アンソロピックの年換算売上が50億ドルに迫る勢い、巨額資金調達も視野

  • 2025年8月1日
  • 2025年8月1日
  • BS余話

米メディア「The Information」は2025年7月31日、AIスタートアップであるアンソロピック(Anthropic)の急成長と資金調達状況に関する詳細なレポートを公開しました。記事では、同社の年換算売上が50億ドル目前まで成長していることが明らかにされています。

数週間以内に最大50億ドルを調達か

アンソロピックは現在、新たな資金調達ラウンドを実施中で、当初は30億ドルの調達を目指していましたが、投資家からの関心が高まったことにより、最大50億ドルを調達する可能性があると報じられています。企業評価額は1,700億ドルとされ、主幹事はアイコニック・キャピタル(Iconiq Capital)です。

Claudeモデルとコード生成が成長を牽引

Claudeモデルの開発と運用にかかる巨額なコストを補うため、アンソロピックは多額の資金を必要としています。同社は2025年に30億ドルのキャッシュを消費する見通しで、前年には56億ドルを消費しています。

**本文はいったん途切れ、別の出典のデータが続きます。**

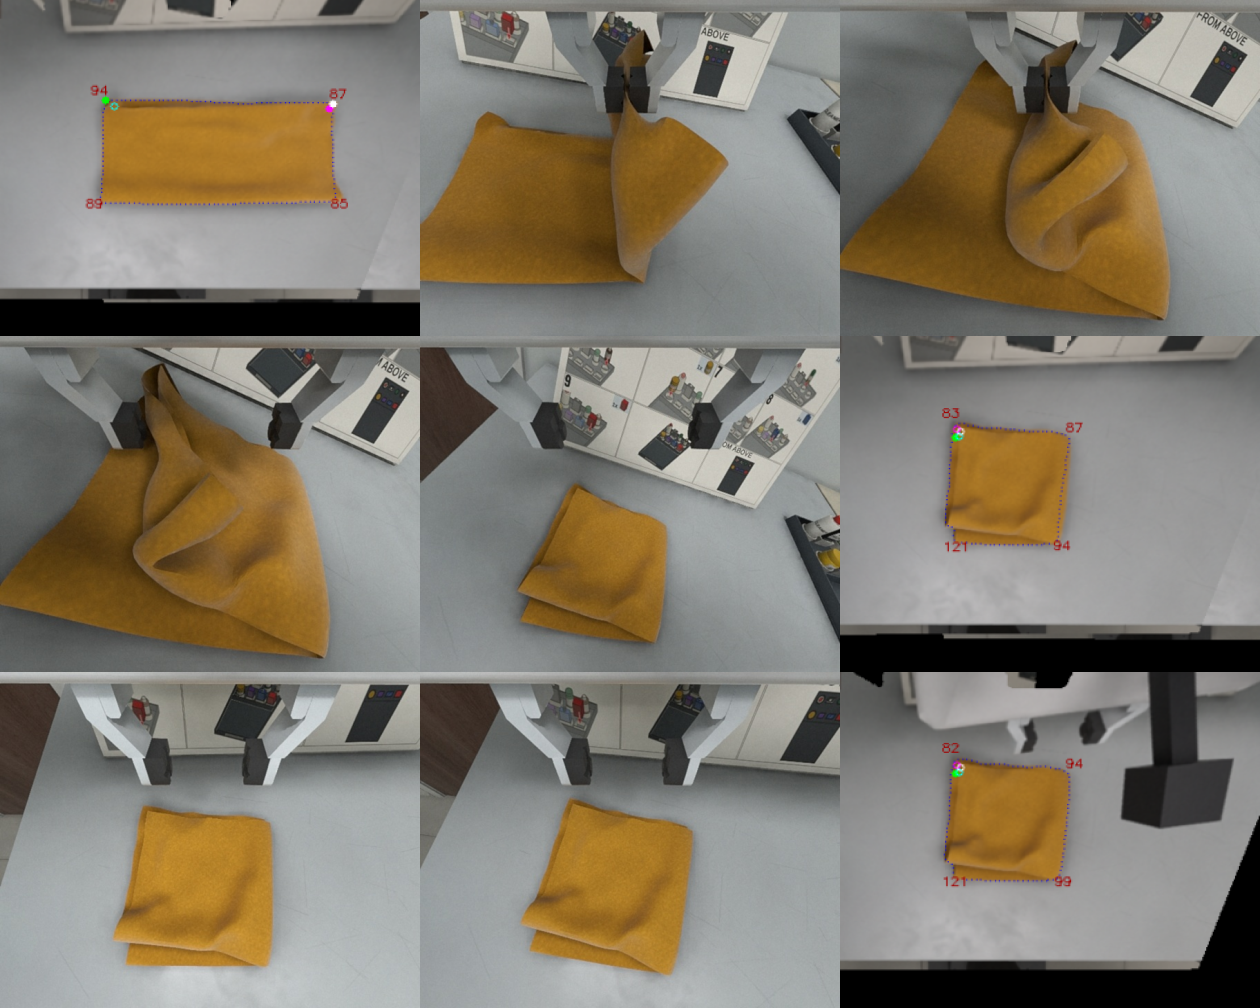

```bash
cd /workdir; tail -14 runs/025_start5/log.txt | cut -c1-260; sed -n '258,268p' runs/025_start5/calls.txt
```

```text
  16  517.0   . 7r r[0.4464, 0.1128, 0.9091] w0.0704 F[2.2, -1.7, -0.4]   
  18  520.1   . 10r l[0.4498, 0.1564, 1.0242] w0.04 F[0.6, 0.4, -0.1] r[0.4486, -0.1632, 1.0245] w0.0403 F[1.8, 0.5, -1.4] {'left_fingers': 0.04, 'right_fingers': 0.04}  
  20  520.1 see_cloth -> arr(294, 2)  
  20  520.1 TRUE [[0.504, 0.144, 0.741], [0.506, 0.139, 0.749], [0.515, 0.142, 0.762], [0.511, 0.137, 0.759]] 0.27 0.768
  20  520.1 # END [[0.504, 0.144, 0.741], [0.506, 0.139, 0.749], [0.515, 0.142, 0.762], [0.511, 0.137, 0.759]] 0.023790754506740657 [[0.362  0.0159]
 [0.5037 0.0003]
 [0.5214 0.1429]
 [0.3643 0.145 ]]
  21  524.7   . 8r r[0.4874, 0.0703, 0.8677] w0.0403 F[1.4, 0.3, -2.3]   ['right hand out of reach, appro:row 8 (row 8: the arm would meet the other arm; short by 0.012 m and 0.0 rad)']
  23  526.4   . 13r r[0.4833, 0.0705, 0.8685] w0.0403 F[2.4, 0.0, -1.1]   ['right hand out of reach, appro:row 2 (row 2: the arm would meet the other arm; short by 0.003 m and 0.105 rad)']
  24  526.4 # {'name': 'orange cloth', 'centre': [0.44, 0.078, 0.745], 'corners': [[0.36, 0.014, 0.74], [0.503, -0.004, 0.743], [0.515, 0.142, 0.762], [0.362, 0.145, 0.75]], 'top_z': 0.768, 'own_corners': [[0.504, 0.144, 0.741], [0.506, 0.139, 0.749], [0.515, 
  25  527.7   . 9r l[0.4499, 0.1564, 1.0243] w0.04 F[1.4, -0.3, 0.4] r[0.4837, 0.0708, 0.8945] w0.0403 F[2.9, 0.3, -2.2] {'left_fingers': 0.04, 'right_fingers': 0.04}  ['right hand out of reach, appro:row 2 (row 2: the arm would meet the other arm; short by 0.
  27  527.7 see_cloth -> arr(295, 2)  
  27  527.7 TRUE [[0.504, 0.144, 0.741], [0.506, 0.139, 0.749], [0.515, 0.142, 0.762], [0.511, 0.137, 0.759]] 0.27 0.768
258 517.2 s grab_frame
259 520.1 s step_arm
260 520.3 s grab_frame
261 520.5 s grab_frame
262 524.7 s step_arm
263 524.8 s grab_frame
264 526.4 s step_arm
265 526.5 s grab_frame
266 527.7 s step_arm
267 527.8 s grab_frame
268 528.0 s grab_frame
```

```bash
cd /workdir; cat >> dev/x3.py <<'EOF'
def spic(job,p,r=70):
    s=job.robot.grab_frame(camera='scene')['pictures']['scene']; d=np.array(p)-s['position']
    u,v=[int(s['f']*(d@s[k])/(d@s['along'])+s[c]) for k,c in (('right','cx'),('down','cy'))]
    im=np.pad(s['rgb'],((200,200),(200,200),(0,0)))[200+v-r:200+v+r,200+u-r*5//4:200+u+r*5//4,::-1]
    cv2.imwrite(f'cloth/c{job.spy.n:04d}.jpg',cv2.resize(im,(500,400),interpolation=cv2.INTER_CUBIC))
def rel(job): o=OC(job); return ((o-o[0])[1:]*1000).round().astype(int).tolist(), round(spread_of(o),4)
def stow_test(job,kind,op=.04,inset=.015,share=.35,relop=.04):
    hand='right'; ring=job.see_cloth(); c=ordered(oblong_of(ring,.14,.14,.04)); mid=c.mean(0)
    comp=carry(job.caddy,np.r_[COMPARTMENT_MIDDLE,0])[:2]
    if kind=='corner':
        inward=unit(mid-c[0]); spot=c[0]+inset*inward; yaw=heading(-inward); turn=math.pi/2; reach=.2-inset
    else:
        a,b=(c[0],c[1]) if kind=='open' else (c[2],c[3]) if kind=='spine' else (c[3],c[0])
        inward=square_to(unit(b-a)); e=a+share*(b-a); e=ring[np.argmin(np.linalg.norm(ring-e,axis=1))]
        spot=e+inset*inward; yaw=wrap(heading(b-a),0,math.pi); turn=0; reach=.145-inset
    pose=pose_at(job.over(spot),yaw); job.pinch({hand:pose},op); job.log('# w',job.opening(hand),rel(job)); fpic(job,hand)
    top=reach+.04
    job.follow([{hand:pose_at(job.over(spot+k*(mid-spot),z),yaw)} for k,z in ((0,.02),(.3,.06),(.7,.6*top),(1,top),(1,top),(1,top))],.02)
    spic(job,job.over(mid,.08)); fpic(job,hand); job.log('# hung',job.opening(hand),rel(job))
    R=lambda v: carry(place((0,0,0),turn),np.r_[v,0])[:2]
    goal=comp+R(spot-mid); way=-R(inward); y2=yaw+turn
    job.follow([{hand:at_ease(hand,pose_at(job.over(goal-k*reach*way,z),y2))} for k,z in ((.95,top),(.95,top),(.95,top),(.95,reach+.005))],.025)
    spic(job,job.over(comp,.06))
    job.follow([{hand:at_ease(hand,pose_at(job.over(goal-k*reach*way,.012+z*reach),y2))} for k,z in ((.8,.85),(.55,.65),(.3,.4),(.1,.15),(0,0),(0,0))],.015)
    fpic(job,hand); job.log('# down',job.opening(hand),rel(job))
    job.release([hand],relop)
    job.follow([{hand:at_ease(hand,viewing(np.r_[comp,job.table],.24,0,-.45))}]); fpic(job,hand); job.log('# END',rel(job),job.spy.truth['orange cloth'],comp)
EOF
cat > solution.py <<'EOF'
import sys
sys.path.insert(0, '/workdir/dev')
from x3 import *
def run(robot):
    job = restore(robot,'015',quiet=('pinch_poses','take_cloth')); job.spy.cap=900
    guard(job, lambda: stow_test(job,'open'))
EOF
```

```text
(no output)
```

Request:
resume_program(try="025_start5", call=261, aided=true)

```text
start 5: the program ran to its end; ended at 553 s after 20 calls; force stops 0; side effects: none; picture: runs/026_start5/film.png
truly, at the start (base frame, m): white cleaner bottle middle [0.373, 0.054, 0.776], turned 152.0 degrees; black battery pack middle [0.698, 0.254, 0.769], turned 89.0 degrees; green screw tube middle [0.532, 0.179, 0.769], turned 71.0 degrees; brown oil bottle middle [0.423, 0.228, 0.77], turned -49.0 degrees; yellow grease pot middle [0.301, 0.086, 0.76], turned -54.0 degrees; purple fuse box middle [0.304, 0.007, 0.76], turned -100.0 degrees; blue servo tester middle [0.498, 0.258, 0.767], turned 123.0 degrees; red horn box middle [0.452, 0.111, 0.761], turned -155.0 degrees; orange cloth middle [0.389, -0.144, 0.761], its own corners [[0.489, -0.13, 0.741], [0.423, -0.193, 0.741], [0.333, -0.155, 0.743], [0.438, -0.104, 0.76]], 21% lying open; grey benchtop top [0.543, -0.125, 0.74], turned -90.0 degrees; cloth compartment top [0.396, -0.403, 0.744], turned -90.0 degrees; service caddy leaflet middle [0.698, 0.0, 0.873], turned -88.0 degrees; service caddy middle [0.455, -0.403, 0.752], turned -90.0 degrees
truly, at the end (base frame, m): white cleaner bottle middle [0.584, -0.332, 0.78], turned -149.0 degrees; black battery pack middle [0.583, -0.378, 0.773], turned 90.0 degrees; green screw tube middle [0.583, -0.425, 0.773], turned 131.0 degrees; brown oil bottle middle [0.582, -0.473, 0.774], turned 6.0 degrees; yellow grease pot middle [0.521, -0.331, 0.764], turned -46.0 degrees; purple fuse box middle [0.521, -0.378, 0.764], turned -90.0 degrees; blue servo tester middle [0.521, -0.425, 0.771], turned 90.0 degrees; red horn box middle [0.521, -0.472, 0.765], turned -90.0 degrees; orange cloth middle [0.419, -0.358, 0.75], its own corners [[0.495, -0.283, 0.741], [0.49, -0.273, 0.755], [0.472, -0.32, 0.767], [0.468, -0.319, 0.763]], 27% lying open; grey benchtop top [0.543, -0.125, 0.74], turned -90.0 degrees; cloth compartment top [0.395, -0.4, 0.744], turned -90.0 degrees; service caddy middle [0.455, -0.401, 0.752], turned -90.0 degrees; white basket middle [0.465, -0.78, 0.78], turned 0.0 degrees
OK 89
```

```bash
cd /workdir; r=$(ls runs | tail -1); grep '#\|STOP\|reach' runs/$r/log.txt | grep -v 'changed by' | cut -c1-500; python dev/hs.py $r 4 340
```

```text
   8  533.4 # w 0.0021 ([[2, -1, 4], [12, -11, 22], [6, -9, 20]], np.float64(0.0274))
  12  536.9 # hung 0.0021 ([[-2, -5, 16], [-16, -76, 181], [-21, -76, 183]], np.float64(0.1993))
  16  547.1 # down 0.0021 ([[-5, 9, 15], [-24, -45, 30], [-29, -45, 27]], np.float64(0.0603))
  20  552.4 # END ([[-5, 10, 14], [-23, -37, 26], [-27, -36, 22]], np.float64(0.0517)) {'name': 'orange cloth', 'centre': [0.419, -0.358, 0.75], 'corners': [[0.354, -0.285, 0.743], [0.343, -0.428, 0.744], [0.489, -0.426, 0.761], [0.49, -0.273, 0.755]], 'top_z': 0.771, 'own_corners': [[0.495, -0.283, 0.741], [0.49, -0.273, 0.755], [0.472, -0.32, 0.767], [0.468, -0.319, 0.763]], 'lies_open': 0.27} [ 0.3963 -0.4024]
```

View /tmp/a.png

特に収益の急成長を支えているのが、コード生成領域におけるシェアの拡大です。Menlo Venturesによると、アンソロピックはコード生成市場(約19億ドル規模)で約42%のシェアを占めており、オープンAIの21%を大きく上回っています。ClaudeモデルはCursorなどのスタートアップに利用されており、Claude CodeというプロダクトもサブスクリプションおよびAPI経由で提供されています。

上位2社だけで12億ドル超の収益

同社の主要顧客2社(CursorおよびGitHub Copilotと推測されています)だけで、年換算12億ドル以上の売上を占めているとされ、こうした法人顧客との関係が収益拡大に大きく寄与しています。また、これらの2社を除いても、前年同月比で11倍の成長を遂げていると関係者は述べています。

高水準の粗利と投資家への説明戦略

アンソロピックの粗利益率は約60%とされており、これはオープンAIの昨年の約40%、今年見込まれる約50%よりも高い水準です。同社はAIモデルの推論コストや販売パートナー(AWSやGoogle Cloud)経由の売上も含めた形で、効率性の高さをアピールしています。

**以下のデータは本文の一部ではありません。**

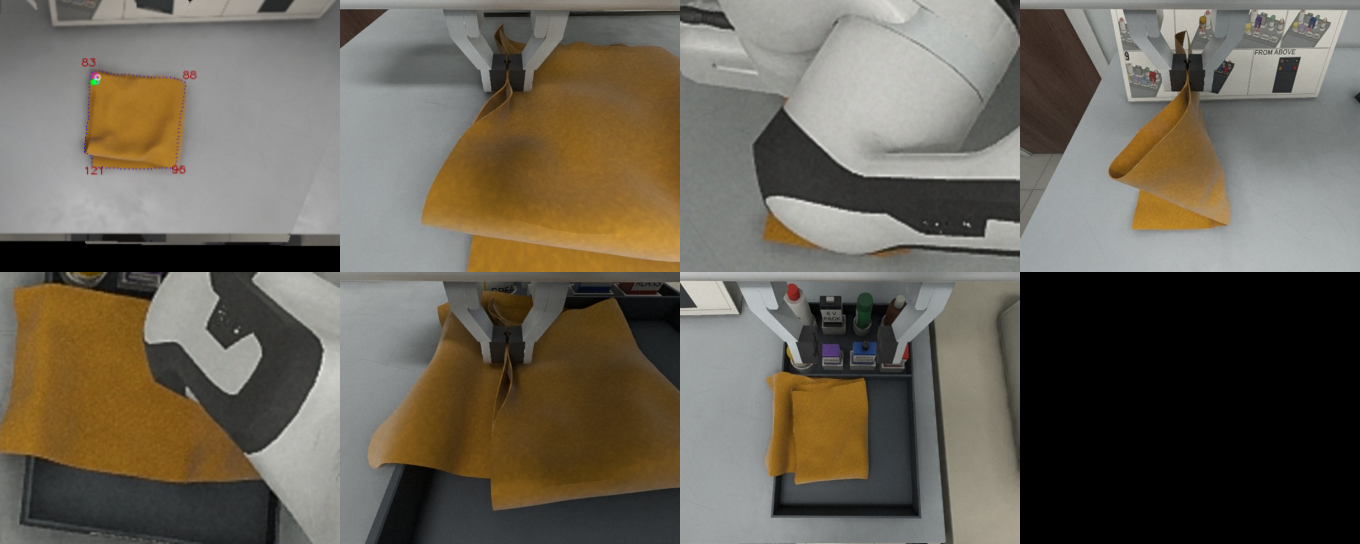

さらに、同社は一部の投資家に対して、モデルのトレーニング費用を売上原価に含めた場合でも損益トントンになると説明しており、これはオープンAIが採用していない会計処理手法です。仮にオープンAIが同様の処理を行った場合、今年の粗利益率はマイナス12%になるとも試算されています。

投資家からの注目度は引き続き高い

ChatGPTを展開するオープンAIが年換算120億ドルの売上を背景に400億ドルの資金調達を進める中、アンソロピックも同様に注目の的となっています。両社の戦略や会計処理方針の違いも、投資家の評価材料となっているようです。

今後のClaudeモデルの進化や収益モデルの多角化に注目が集まります。